Royan triturait fébrilement son épaisse ceinture de kælm. Puis il l’a dépliée pour s’y enrouler, comme soudain gêné par le froid.

— J’étais sérieux.

Tu l’as regardé avec suspicion, puis t’es rendu compte que sa nervosité n’était pas exagérée. Ton cœur s’est déchiré. Toi ? Une akci ? Une sang-souillé...? Tu partageais la chair de ces êtres abjects, fragiles et orgueilleux ? La moitié du sang qui courait dans tes veines serait celui des Oreilles Froides ? Un écœurement viscéral pour les Ælvn et pour toi-même t’a envahi.

Tu as tenté, sans succès, de reprendre un air neutre, mais le dégoût transparaissait sur ton visage. Royan attendait silencieusement, contrit, incapable de trouver les mots pour adoucir la violente vérité.

— C’est la vraie raison… as-tu enfin dit. C’est pour ça que je porte un nom yu, que je sers mon clan comme une Yu. Je croyais que c’était une erreur, que c’était pas juste… mais je le mérite, en fait. C’est moi, l’erreur.

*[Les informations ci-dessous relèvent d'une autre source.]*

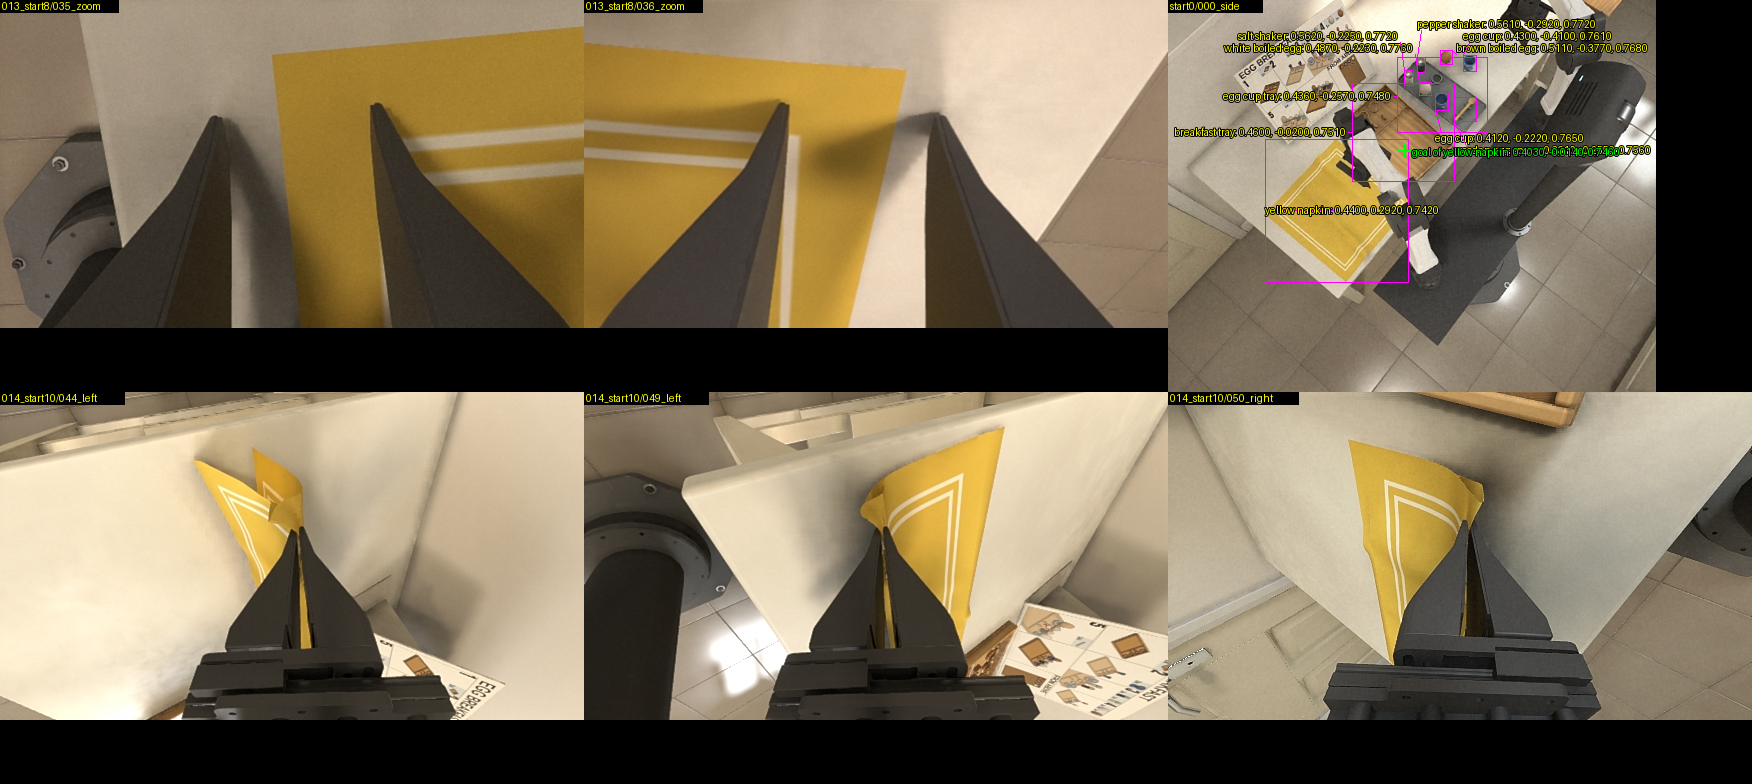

— J’aurais pas dû te le dire.

— Non, c’est mieux comme ça, l’as-tu corrigé en secouant la tête. Je préfère savoir pourquoi on m’a punie. Même si…

Même si cela t’emprisonnait davantage.

Royan s’est recroquevillé, les oreilles basses.

— Mais tu vaux n’importe quel Dai à mon avis, a-t-il assuré sans conviction. Sang-mêlé ou pas sang-mêlé.

Il faisait de son mieux. Tu brûlais de lui en vouloir, comme tu en voulais déjà à la terre et au ciel, mais il n’était responsable de rien. Même si le besoin de désigner un coupable t’oppressait, ç’aurait été injuste envers Royan, qui partageait tes peines. S’il fallait un seul fautif, un seul responsable à tous tes maux, il s’agirait de Baraghi. Tu as donc concentré ta haine sur le Naræs du clan Riao, chose facile car tu le haïssais déjà.

Tu t’es soudain levée. Une seule idée résistait à tes pensées sombres.

— Je pars au lever. Suis-moi si tu veux. Et quand je reviendrai, ce sera pour trancher la gorge de Baraghi.

Royan n’a pas répondu. Il savait que le lendemain serait fait de chasse et de cuisine, de tissage et de tannage, de pêche et de forgeage ; de contusions et d’estomacs vides. Mais il t’avait suffisamment fait souffrir. Il t’a laissé l’espoir de croire que cette nuit serait la dernière sous le joug de ton clan.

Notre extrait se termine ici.